WINNING A SEXUAL ASSAULT OF A CHILD CASE
My client was facing a sentence up to life imprisonment for the alleged sexual assault of his granddaughter. Back in 2003, while the granddaughter and her brother and father were living with my client and his wife in Texas, the girl (six years old at the time) had alleged that my client touched her on the seam of her shorts. At the time, my client denied that it had happened and stated that, if it did happen, it happened accidentally as she climbed in his lap. Nothing more was made of it.
Fast forward to 2005 when the girl’s mother took the children to North Carolina and attempted to get custody of the children. Somehow the mother and her parents found out about the claim in 2003 and took the girl to “therapy.” The girl had three therapy sessions before the custody hearing and, at the custody hearing, the therapist testified that the girl was now saying that my client touched her several time and digitally penetrated her. The mother argued at the custody hearing that, because the father did nothing when the girl made the claim in 2003, it showed he was a bad parent.
Shortly after the North Carolina custody hearing, criminal charges were filed against my client in Texas charging him with aggravated sexual assault of a child. The little girl, her mother, her father, her maternal grandmother and the North Carolina therapist testified against my client at the criminal trial that was held this week. My client testified in his own defense. We were also permitted to call an expert witness to explain the difference between therapeutic interviews (such as the ones done in North Carolina) and forensic interviews that are videotaped and are designed to assess the validity of sexual abuse charges. The expert also testified regarding the ease with which a child can be coached to make false allegations and how memory works. Our theory was that the child was not intentionally lying but that she had had false memories implanted.
After a two and one-half day jury trial, the jury deliberated two hours before returning a verdict of “not guilty.” I learned at least three things from the trial.
First, there is no substitute for preparation. Prior to trial, I travelled to North Carolina and spent a significant amount of time in that state gathering records and talking to witnesses. I was able to gather social service records and records and transcripts from the custody proceedings. All of this proved extremely important in being able to cross examine the state’s witnesses in the criminal trial and being able to show the jury the connection between the allegations and the custody hearing.

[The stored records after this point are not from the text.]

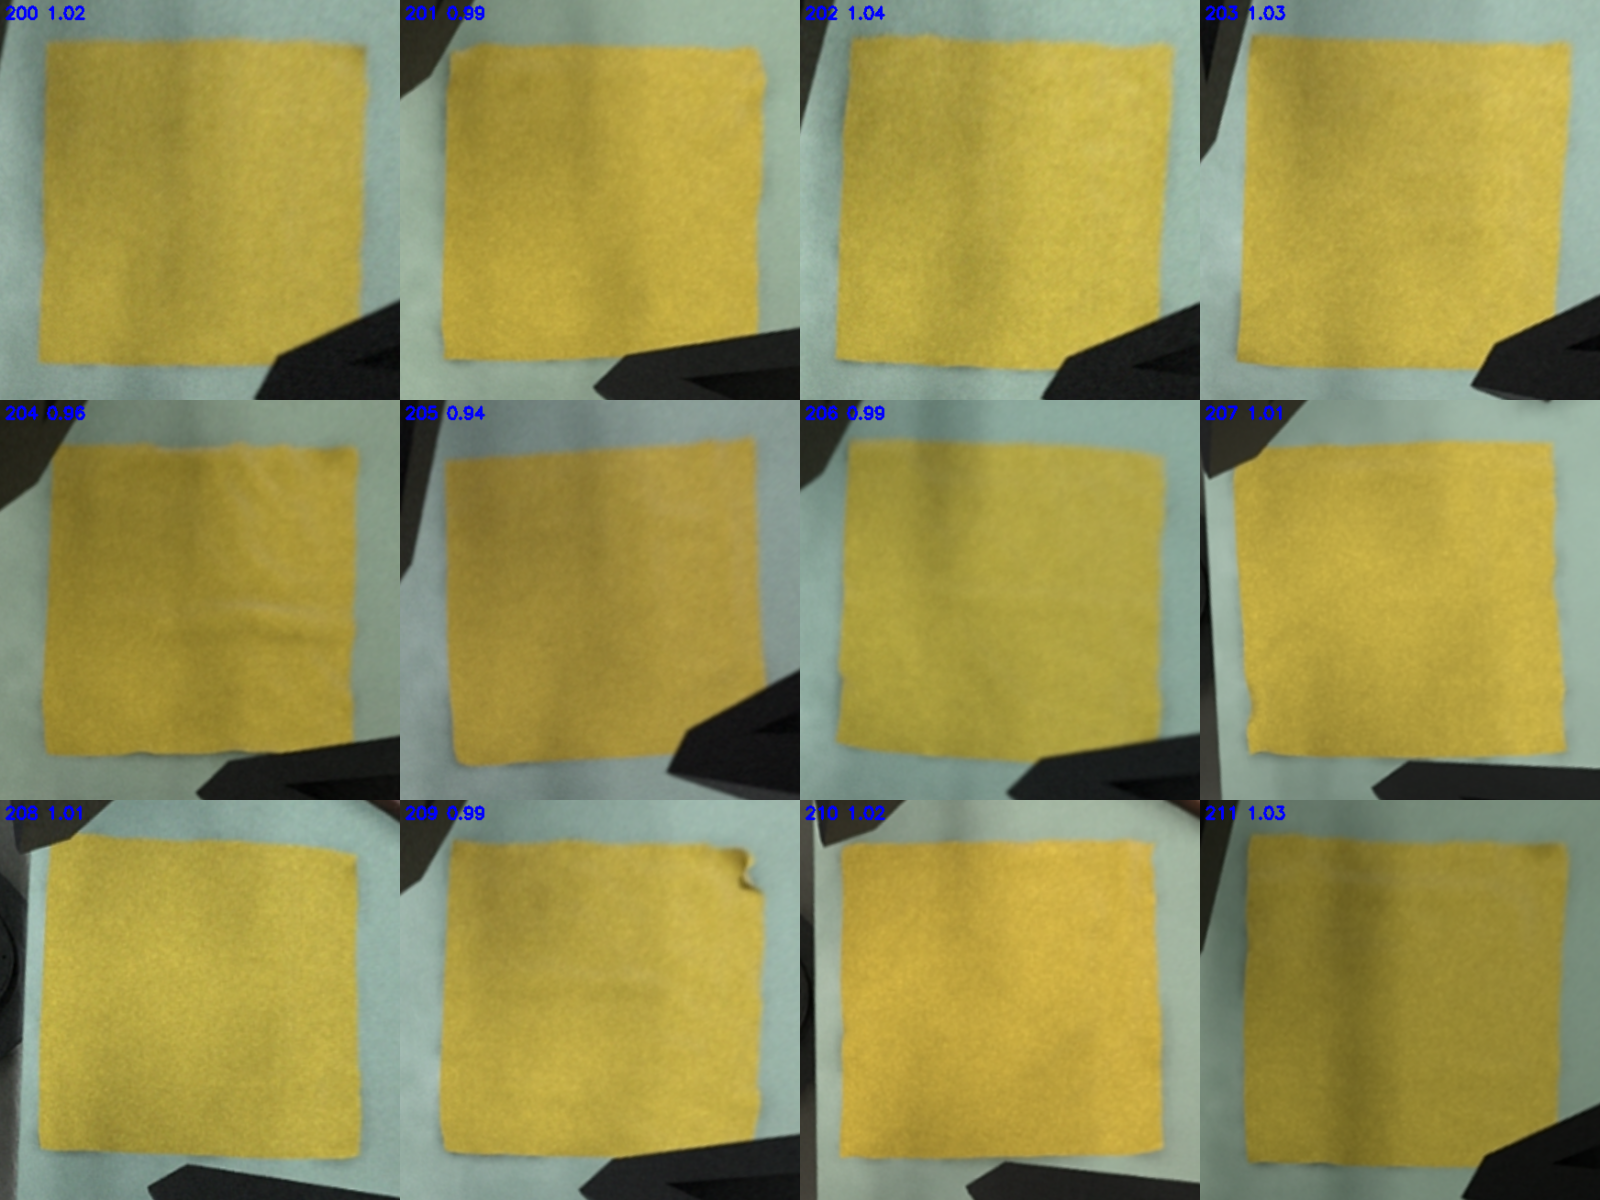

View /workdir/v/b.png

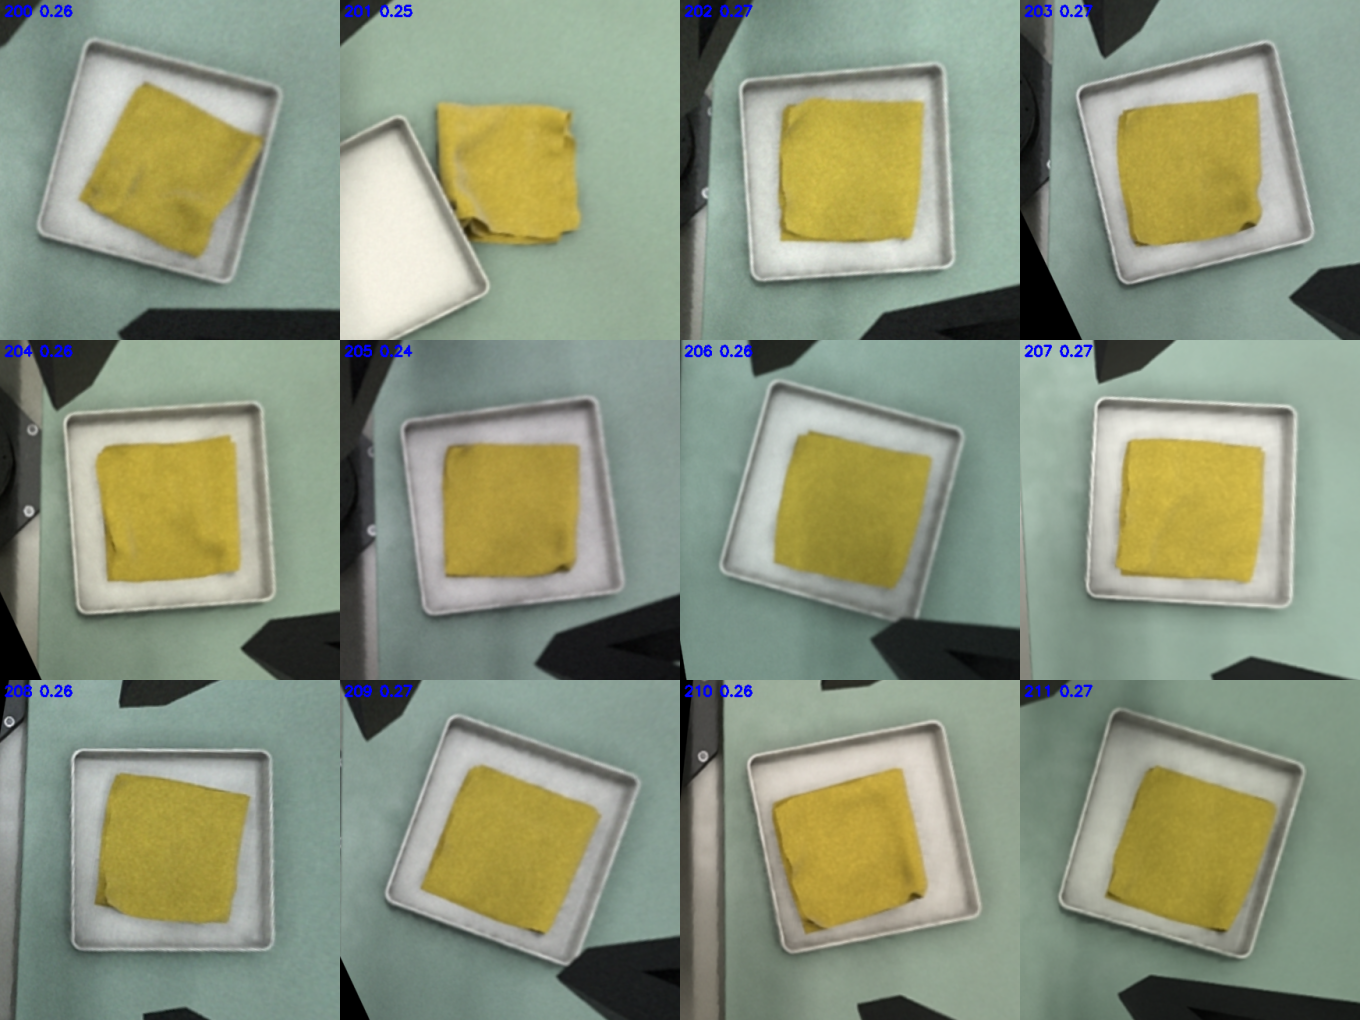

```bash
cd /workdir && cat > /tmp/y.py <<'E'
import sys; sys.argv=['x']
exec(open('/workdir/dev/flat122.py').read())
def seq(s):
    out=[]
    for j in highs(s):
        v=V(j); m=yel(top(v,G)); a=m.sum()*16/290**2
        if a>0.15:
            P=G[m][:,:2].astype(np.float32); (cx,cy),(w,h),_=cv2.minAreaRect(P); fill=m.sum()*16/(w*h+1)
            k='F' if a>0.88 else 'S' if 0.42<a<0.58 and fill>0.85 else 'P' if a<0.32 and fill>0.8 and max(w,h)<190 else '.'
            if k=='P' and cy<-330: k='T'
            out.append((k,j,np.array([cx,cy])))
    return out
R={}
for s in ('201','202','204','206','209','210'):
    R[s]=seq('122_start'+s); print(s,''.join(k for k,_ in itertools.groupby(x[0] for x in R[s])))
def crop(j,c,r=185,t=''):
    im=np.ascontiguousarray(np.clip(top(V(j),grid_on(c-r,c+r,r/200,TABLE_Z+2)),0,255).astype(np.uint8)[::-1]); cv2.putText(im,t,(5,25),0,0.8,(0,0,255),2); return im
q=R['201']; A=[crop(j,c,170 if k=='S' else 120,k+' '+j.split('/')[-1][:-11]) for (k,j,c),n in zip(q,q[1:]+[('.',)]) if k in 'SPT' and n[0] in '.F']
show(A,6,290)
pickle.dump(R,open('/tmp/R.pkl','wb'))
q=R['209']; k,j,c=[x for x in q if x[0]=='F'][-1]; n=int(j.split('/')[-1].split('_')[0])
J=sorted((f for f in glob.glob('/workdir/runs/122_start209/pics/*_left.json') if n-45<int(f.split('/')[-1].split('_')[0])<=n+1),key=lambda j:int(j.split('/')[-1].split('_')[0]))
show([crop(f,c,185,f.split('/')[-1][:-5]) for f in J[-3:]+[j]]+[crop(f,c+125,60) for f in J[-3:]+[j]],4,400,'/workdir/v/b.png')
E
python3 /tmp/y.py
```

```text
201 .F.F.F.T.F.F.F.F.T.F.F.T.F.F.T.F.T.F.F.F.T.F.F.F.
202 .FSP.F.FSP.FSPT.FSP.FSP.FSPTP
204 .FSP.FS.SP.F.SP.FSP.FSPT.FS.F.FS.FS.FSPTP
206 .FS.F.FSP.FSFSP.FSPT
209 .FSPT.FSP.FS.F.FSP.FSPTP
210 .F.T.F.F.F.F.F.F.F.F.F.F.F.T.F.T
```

Second, it is very important to use an expert witness. Juries want to believe cute little children and will have a hard time believing children might lie. Nevertheless, an expert, backed by an extensive amount of research, can explain the concept of implanted memories to jurors. I was worried that the jury in my case would find such expert testimony boring. Nevertheless, when I spoke to the jury afterward, many of the jurors told me that they found my expert to be very helpful and credible. No juror told me that they found the expert boring. In case you are wondering, I used Dr. Michael Gottlieb from Dallas as my expert witness. Dr. Gottlieb’s website.
The third thing I learned (although I should probably say was “reinforced” since I already knew this) was the importance of making an appellate record. In the middle of the testimony of the child, I learned that an investigator from the District Attorney’s office was prohibiting people from entering the courtroom in order to “protect the child.” I asked for a full hearing and the investigator admitted that she had been trained to do this by the Dallas County District Attorney’s Office. The judge ordered the courtroom open but denied my motion for a mistrial based upon the denial of a right to a public trial for the portion of the trial in which the investigator had taken it upon herself to seal the courtroom. My research later revealed that, had we had to appeal this case, a reversal was highly likely because the denial of a public trial is a “structural” error and my client would not have had to shown he was harmed in any way. Of course, with the not guilty verdict, my theory never had to be tested!